I'm calculating some data at compile-time using std::vector and want to return the results as an array, so it can be used further at run-time. I'm having trouble setting the array size without doing the calculation twice.
Here's a simplified example of what I've done so far. The code compiles and works as expected.
constexpr auto make_vector() {
// complex calculation here
return std::vector{1, 2, 3};
}
constexpr auto make_array() {
const auto vec = make_vector();
std::array<int, make_vector().size()> result{};
std::copy(vec.cbegin(), vec.cend(), result.begin());
return result;
}
int main() {
constexpr auto result = make_array(); // std::array<int, 3>{1, 2, 3}
}
I understand why it's not possible to use vec.size() for the array size and why make_vector().size() produces a compile-time constant. It just doesn't seem the right approach to do it twice.
Is there a way to avoid calling make_vector twice? Am I missing a basic concept here?
Is there a way to avoid calling
make_vectortwice? Am I missing a basic concept here?
Not until C++26 at least. The fundamental issue is that std::vector allocates memory, so you cannot simply store it in a constexpr variable (despite it being a literal type) so that its size and contents can be used arbitrarily. A std::vector can only live temporarily during a constant expression(1).

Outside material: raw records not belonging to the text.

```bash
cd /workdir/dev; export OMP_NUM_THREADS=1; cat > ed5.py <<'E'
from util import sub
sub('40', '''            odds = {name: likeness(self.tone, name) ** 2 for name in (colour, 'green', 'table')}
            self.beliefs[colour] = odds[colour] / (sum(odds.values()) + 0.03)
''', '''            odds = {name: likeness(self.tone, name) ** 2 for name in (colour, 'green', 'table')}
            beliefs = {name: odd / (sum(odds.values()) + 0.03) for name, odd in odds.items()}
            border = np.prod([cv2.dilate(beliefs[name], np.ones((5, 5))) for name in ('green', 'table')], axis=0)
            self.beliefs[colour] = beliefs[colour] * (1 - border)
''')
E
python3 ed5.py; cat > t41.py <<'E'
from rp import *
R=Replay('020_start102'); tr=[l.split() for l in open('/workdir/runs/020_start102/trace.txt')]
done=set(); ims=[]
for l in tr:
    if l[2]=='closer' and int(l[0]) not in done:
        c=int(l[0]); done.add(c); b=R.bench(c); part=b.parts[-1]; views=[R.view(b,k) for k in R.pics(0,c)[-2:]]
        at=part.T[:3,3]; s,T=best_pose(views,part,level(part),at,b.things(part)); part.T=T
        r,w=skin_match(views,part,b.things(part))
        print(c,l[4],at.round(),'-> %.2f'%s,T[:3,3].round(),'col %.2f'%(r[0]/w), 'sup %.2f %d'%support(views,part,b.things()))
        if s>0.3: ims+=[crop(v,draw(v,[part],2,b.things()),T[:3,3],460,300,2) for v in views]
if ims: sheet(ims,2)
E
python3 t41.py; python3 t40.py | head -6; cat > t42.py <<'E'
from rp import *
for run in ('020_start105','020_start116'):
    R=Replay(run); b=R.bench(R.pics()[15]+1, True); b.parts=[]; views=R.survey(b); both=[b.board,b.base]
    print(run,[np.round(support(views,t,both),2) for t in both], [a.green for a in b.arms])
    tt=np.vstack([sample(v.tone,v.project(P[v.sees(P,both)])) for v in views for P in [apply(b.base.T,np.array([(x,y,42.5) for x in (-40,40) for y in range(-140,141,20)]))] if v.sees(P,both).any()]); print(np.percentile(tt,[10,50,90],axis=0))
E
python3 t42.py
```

During this first constant expression, the .size() is not a constant expression, and there's no way to "elevate it to that status".
Therefore, you don't know the size of the array you're creating, and the vector contents are wasted the first time(2).
This issue is also the motivation in P0784: More constexpr containers(3):
Amongst other things, the lack of variable size [constexpr] containers forces them to use primitive fixed-size data structures in the implementation, and to parse the input JSON string twice; once to determine the size of the data structures, and once to parse the JSON into those structures.
You're not the first to run into this problem, and you'll just have to be patient until the C++ committee and compiler developers figure this one out.
(1) The reason is that even though std::vector can use new in constant expressions, all memory must be de-allocated before the end of the constant expression. This is referred to as "transient allocations".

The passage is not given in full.